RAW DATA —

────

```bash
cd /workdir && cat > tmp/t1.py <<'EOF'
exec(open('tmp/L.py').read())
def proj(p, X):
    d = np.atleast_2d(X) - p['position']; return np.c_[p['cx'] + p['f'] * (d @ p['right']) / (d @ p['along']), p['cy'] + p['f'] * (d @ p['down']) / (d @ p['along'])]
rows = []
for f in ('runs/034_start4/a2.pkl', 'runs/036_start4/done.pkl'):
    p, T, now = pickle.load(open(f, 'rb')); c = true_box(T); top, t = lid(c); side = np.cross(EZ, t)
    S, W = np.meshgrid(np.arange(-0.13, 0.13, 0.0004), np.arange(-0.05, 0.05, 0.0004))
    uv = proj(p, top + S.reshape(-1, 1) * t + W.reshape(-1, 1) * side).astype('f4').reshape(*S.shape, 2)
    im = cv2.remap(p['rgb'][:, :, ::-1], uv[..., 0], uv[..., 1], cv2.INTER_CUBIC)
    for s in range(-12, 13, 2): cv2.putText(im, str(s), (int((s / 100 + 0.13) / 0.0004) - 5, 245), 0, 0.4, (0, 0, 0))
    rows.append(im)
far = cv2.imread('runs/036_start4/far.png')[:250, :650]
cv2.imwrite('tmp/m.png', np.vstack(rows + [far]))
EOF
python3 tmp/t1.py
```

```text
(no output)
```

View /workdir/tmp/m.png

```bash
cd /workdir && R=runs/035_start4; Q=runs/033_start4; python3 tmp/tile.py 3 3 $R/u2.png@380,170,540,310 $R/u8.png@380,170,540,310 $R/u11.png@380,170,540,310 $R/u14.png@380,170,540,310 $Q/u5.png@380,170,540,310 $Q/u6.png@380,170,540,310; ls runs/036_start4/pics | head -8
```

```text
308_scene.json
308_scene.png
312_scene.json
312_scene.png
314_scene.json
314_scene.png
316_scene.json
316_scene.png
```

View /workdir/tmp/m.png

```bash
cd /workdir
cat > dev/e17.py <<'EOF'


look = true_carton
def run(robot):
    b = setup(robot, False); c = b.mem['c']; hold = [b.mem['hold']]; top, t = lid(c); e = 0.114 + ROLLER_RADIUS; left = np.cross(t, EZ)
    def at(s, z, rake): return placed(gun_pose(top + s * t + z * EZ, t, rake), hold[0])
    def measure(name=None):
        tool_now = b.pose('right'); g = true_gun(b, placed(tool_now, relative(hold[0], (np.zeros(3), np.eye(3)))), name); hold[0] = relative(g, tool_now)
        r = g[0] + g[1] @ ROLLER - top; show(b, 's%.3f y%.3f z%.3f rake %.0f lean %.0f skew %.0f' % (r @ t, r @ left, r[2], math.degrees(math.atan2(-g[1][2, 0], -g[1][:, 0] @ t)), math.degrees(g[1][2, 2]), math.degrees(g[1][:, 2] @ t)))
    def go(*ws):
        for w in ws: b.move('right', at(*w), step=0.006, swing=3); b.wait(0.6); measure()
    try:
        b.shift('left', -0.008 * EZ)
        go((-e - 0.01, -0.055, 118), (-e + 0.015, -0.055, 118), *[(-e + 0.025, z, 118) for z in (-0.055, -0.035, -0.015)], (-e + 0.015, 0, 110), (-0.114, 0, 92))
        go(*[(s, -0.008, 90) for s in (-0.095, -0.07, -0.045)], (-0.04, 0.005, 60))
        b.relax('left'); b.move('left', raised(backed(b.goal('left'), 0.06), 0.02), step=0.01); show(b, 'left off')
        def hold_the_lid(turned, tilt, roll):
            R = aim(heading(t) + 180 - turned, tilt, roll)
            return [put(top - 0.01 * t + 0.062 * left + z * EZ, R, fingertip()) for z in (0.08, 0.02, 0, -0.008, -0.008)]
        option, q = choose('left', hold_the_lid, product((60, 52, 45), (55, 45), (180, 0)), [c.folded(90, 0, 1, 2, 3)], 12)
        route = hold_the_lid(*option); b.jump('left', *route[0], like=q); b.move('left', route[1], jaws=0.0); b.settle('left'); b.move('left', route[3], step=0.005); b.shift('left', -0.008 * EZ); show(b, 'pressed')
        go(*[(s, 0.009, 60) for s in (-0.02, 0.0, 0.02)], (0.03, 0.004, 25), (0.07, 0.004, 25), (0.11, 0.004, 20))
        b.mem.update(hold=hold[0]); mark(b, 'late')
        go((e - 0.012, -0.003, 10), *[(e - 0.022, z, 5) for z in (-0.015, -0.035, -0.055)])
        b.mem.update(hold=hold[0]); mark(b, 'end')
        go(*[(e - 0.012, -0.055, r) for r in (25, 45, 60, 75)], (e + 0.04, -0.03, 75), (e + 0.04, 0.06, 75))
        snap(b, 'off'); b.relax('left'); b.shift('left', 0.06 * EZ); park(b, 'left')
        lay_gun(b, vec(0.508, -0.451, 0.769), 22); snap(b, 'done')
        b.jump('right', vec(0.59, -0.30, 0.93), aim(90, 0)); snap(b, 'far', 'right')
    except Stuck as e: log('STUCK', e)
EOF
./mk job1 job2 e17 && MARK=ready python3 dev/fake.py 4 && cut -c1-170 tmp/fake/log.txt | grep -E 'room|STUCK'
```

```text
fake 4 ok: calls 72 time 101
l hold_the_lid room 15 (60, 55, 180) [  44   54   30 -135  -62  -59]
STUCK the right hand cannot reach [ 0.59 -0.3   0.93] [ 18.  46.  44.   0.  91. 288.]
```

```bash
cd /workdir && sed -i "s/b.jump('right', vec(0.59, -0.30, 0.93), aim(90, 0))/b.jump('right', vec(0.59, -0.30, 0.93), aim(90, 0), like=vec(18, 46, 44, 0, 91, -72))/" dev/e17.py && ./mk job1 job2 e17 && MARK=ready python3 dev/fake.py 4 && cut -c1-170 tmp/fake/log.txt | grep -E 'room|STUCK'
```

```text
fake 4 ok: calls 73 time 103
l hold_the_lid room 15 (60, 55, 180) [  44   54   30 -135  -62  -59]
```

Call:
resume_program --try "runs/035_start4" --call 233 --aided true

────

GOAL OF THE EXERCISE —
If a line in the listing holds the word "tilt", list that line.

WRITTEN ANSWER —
        def hold_the_lid(turned, tilt, roll):
            R = aim(heading(t) + 180 - turned, tilt, roll)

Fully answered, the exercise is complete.